Krugman sets up his account of the present crisis by reviewing various economic disasters and near-disasters of the past two decades in Mexico, Japan, Thailand and other points east and south, as well as doing the forensics on recent American economic "bubbles" that eventually burst. He also explains some of the machinations of the stock market and other frightening institutions.
Occasionally my eyes glazed over as Krugman explained how fortunes were made by turning Thai bahts and Mexico pesos into other currencies, but for the most part, the analysis is pretty accessible, thanks to his commitment to ensuring that "there are no equations, no inscrutable diagrams, and (I hope) no impenetrable jargon" in his little treatise.

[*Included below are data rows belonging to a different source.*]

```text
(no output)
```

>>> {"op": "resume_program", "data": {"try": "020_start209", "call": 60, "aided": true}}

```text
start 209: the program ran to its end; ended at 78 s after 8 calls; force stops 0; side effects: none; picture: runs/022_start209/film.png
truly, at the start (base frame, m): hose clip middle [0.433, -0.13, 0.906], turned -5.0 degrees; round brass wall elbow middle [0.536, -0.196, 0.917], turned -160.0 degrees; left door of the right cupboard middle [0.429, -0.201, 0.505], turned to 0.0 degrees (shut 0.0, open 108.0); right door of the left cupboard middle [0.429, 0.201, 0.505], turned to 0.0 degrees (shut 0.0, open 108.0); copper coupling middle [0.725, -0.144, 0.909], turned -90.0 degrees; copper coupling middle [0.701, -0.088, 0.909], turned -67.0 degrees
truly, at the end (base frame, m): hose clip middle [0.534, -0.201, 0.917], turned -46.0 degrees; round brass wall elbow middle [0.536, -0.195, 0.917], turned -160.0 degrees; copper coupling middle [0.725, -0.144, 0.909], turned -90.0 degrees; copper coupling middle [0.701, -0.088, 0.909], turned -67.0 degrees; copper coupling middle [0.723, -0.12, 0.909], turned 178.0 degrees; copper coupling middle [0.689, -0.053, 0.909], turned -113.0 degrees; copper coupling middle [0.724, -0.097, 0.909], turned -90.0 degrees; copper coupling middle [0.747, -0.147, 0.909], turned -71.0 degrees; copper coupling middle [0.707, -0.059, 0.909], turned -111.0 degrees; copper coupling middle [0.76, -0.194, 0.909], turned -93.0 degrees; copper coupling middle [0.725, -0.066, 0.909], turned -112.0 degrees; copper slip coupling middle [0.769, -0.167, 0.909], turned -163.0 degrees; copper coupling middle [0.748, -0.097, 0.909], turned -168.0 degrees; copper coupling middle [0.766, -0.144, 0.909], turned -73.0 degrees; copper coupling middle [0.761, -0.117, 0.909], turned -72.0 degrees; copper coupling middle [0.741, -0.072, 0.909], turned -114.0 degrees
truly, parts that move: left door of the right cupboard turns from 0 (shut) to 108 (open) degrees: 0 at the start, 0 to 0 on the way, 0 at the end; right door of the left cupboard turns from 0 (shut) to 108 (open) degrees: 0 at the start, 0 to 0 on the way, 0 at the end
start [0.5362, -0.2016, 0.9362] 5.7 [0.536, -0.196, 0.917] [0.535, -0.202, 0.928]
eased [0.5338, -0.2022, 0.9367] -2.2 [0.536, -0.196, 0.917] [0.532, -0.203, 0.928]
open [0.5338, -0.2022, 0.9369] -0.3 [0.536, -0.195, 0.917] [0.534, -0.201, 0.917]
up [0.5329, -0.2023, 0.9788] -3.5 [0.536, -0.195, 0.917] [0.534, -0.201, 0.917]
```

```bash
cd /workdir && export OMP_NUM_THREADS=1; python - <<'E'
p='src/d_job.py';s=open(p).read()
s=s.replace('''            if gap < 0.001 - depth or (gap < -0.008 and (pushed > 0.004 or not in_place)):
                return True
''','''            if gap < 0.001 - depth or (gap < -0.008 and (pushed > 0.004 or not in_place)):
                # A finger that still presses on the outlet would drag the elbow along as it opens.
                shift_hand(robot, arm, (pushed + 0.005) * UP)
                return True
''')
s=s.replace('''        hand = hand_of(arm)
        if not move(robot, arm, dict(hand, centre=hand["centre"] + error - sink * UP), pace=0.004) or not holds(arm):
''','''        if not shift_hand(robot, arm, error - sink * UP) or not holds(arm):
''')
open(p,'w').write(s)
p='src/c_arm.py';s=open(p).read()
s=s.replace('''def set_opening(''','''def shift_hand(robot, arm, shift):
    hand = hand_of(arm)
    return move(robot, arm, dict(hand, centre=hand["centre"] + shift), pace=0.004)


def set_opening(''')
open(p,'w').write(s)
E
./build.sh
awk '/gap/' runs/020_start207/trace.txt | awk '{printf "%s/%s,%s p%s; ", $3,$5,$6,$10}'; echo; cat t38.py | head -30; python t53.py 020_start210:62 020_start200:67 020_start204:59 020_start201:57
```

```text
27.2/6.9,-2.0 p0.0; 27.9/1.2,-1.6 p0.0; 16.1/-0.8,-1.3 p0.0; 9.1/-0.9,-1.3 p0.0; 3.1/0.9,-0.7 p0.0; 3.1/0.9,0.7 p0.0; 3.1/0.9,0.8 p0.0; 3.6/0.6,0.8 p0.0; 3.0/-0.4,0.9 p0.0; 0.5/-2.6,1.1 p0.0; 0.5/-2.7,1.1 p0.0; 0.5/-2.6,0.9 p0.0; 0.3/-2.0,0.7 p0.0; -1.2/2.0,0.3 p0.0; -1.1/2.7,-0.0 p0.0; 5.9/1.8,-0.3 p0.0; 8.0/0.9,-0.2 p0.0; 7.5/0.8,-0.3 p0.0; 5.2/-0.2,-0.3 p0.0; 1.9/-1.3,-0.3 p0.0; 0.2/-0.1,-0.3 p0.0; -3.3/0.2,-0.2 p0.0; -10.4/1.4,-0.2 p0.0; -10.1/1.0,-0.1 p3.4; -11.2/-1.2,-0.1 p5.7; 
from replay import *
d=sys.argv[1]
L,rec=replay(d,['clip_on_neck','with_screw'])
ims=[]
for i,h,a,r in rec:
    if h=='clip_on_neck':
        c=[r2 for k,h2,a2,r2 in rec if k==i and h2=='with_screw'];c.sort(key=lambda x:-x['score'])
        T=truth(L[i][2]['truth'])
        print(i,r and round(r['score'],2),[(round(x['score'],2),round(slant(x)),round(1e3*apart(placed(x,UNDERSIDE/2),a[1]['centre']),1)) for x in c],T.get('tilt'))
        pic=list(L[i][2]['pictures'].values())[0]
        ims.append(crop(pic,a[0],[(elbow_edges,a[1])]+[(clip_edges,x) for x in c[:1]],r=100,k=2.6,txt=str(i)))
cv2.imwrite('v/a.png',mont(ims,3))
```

'Complete abandonment of traditional principles'
In due course, Krugman gets to the irrational housing bubble that initiated the present crisis. "Americans have long been in the habit of buying houses with borrowed money," Krugman notes, then adds, "but it's hard to see why anyone should have believed, circa 2003, that the basic principles of such borrowing had been repealed. From long experience we knew that home buyers shouldn't take on mortgages whose payments they couldn't afford, and they should put enough money down so that they can sustain a moderate drop in home prices and still have positive equity."
Instead, "what actually happened was a complete abandonment of traditional principles." A small part of the blame can be pinned on "the irrational exuberance of individual families who saw house prices rising ever higher and decided that they should jump into the market, and not worry about how to make payments."
But the real culprits, says Krugman, were the lenders. "Buyers were given loans requiring little or no down payment, and with monthly bills that were well beyond their ability to afford -- or, at least would be unaffordable once the initial low, teaser rate reset. Much though not all of this dubious lending went under the heading of 'subprime,' but the phenomenon was much broader than that," and the total amount of the loans was in the hundreds of billions.
Why did the lenders relax the traditional standards, and why were they allowed to do so? Well, first, they too bought into the psychological bubble of believing in ever-rising house prices. They didn't have to worry about whether the borrowers could make their monthly payments. If they couldn't, they could either get more cash by taking out a home equity loan or else sell the house, at a higher price, and pay off their mortgage.
But far more important -- and here's where it gets interesting -- the lenders didn't worry about the loans "because they didn't hold on to them. Instead, they sold them to investors, who didn't understand what they were buying." The process is known as "securitization" of home mortgages -- "assembling large pools of mortgages, then selling investors shares in the payments received from borrowers." Previous "securitization" had been limited to "prime" mortgages, that is, loans to borrowers who could make a substantial down payment and had enough income to meet the mortgage payments. Defaults were rare.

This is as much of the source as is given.